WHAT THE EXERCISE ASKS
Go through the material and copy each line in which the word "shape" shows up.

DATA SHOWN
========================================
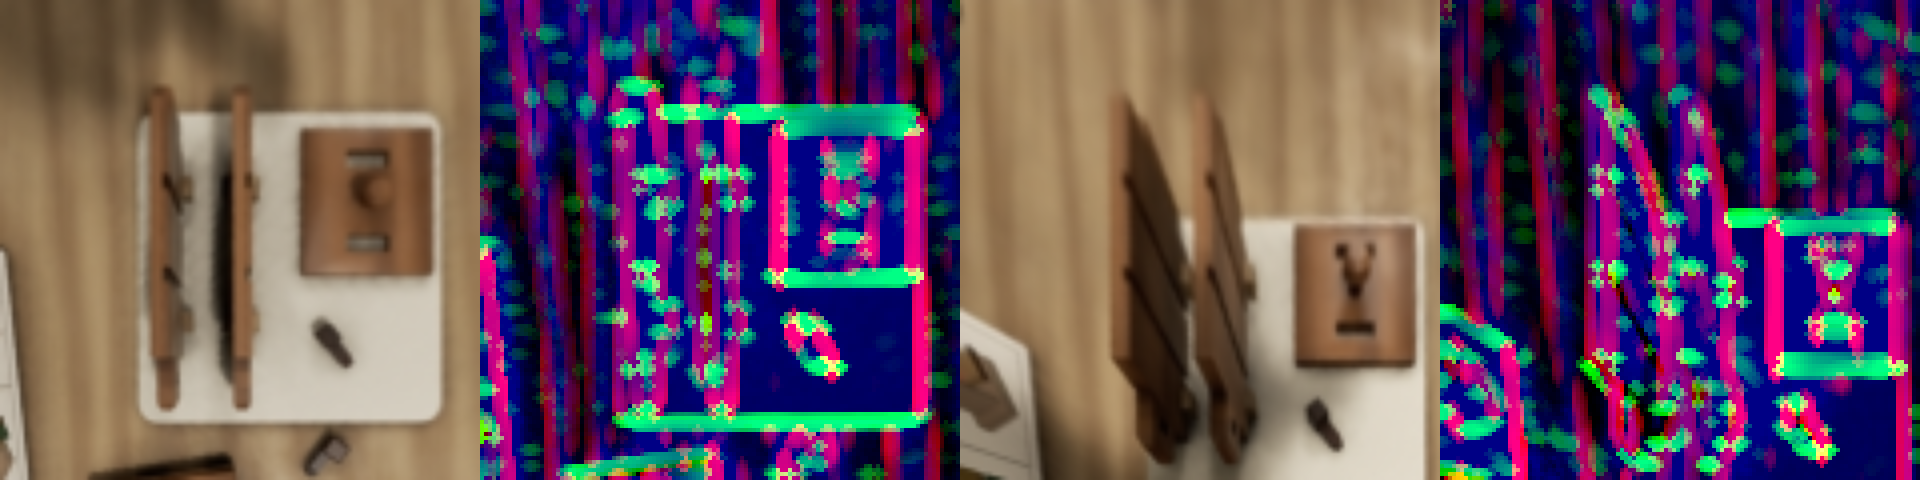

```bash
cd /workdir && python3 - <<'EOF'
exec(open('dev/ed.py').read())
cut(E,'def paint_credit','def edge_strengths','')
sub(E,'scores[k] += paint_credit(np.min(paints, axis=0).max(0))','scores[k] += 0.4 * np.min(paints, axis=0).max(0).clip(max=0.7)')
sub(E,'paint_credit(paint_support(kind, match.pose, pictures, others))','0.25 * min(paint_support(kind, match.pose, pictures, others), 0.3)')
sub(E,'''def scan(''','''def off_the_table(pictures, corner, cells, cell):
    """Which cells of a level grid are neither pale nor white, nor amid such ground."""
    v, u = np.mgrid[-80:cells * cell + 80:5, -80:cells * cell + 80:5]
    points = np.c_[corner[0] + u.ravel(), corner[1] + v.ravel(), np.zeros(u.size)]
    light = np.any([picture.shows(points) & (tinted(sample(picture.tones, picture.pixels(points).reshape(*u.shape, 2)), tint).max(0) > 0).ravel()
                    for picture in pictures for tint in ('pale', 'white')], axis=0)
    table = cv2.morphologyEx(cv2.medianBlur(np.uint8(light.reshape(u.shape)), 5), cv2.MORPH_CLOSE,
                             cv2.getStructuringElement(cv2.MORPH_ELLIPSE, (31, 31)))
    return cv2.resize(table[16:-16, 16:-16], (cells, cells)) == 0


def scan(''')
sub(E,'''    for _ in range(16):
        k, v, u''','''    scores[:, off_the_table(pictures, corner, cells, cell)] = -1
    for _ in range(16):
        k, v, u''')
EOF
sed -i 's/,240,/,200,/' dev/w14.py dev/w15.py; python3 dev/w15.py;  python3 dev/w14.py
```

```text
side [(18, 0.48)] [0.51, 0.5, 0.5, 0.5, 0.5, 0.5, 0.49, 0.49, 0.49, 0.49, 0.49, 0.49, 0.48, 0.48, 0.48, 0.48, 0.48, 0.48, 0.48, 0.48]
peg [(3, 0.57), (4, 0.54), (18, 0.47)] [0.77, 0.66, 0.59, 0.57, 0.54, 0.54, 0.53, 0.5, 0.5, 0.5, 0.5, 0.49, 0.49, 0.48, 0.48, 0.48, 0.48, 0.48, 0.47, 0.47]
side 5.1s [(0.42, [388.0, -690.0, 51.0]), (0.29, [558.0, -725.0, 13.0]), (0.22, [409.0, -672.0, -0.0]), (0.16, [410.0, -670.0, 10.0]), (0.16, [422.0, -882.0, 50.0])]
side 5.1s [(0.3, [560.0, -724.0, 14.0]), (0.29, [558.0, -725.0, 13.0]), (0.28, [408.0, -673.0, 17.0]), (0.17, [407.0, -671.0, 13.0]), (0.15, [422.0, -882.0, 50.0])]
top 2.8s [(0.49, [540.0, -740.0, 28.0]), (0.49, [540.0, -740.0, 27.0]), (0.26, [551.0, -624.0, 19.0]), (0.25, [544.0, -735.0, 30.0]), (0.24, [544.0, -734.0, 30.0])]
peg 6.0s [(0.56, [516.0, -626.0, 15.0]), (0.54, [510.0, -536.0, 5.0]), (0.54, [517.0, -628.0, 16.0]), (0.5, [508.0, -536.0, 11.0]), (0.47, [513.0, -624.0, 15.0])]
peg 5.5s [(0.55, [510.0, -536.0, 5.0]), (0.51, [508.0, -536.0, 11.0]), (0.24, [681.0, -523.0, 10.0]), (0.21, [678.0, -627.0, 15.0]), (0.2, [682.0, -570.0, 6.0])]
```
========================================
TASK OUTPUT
    light = np.any([picture.shows(points) & (tinted(sample(picture.tones, picture.pixels(points).reshape(*u.shape, 2)), tint).max(0) > 0).ravel()
    table = cv2.morphologyEx(cv2.medianBlur(np.uint8(light.reshape(u.shape)), 5), cv2.MORPH_CLOSE,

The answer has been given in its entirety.